With a few more clever tricks, it's even possible to implement a compile-time "type ternary expression", like this: TYPE_IF(2 * 2 == 4, int, long). This is left as an exercise for the reader.

amelius•6mo ago
This reminds me of the days when Boost was a thing. It was full of tricks like this.
usrnm•6mo ago
It still is a thing, though.
cperciva•6mo ago
With a few more clever tricks...

I did this with my PARSENUM macro (https://github.com/Tarsnap/libcperciva/blob/master/util/pars...) to parse strings into floating-point, unsigned integer, or signed integer types (and check bounds) using a single interface.

bobbyi•6mo ago
I thought this would work:

#define C(x) (sizeof(char[x]), x)

sizeof is a compile-time operation so x need to be known at compile time.

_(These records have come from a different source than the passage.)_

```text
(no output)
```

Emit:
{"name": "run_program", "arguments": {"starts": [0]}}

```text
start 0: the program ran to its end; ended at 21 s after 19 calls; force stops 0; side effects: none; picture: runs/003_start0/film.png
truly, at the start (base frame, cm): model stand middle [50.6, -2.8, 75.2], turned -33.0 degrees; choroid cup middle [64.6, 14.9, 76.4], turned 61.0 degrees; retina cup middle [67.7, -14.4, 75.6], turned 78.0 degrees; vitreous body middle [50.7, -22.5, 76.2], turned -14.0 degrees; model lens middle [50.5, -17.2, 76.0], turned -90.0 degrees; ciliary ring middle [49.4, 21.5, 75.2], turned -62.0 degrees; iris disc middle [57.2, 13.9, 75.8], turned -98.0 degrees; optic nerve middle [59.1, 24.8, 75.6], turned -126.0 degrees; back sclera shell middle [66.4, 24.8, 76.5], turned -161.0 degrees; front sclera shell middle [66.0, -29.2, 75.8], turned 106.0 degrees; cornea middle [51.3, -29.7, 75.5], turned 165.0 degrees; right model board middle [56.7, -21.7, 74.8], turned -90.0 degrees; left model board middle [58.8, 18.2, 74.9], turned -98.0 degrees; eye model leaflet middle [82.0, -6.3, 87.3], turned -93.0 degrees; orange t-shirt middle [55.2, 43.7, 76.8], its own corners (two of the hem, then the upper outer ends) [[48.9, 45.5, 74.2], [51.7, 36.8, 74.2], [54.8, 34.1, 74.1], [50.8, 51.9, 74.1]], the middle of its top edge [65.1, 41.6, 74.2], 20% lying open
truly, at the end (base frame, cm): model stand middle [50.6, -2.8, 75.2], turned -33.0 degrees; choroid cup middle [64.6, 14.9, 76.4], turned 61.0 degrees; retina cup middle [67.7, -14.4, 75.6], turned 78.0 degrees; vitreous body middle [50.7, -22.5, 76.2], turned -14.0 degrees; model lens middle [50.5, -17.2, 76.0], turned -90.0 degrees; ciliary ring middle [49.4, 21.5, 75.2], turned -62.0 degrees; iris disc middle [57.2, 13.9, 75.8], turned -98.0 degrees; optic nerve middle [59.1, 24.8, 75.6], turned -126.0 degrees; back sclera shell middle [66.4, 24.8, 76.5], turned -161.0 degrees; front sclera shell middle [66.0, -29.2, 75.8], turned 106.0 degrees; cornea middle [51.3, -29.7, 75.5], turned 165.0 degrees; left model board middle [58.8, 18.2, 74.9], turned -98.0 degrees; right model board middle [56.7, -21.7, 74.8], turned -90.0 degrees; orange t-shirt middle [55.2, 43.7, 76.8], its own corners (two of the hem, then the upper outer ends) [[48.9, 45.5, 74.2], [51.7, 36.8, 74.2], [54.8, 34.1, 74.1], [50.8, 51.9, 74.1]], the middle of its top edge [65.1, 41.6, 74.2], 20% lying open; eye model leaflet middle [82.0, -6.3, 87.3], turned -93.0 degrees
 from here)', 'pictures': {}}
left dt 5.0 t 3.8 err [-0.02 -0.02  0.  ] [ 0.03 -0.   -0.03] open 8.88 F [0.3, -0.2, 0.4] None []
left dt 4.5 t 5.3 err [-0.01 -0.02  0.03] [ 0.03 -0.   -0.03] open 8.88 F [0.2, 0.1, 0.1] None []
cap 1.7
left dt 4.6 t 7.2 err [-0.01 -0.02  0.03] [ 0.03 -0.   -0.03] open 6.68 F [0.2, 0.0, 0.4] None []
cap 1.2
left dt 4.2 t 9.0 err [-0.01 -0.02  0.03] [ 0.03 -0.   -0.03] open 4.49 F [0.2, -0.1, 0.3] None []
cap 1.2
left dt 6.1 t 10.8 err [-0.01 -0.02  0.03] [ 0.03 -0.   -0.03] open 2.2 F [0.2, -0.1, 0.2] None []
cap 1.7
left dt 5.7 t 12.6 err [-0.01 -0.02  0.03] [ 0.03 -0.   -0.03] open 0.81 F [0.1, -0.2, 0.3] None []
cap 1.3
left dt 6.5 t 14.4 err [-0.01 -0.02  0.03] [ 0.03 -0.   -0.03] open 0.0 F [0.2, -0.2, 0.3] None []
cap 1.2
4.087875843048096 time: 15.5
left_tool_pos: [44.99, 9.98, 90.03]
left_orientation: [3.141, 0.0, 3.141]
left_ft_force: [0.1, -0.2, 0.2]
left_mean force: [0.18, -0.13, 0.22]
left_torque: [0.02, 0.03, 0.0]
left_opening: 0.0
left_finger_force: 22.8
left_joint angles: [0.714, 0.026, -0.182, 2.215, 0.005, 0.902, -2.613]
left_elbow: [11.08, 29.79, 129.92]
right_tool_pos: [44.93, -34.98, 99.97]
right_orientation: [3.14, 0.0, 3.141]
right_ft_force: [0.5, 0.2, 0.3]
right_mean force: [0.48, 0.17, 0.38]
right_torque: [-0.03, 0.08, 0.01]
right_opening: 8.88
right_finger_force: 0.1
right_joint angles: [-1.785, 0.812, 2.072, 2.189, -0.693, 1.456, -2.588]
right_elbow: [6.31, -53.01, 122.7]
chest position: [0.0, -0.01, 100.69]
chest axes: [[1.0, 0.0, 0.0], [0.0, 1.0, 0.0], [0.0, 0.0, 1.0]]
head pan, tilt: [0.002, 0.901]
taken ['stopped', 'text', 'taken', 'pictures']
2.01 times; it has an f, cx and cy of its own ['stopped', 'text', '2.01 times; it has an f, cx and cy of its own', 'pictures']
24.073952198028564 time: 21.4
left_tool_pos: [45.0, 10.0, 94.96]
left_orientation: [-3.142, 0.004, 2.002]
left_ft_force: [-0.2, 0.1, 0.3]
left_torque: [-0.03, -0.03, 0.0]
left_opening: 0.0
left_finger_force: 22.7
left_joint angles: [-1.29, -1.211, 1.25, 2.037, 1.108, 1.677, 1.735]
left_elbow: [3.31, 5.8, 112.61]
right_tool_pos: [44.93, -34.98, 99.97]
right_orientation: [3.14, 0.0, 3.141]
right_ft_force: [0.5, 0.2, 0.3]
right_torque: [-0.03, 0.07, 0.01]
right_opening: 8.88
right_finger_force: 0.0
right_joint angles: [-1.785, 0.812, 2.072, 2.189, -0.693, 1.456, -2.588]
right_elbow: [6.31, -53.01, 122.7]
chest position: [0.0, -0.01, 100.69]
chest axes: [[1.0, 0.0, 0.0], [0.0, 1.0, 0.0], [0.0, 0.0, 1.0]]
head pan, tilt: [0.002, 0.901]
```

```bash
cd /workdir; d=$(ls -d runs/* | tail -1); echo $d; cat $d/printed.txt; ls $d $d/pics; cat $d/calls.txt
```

It didn't work as expected. It turns out there is an exception and the standard says that sizeof is actually calculated at runtime specifically for variable length arrays:

> The sizeof operator yields the size (in bytes) of its operand, which may be an expression or the parenthesized name of a type. The size is determined from the type of the operand. The result is an integer. If the type of the operand is a variable length array type, the operand is evaluated; otherwise, the operand is not evaluated and the result is an integer constant.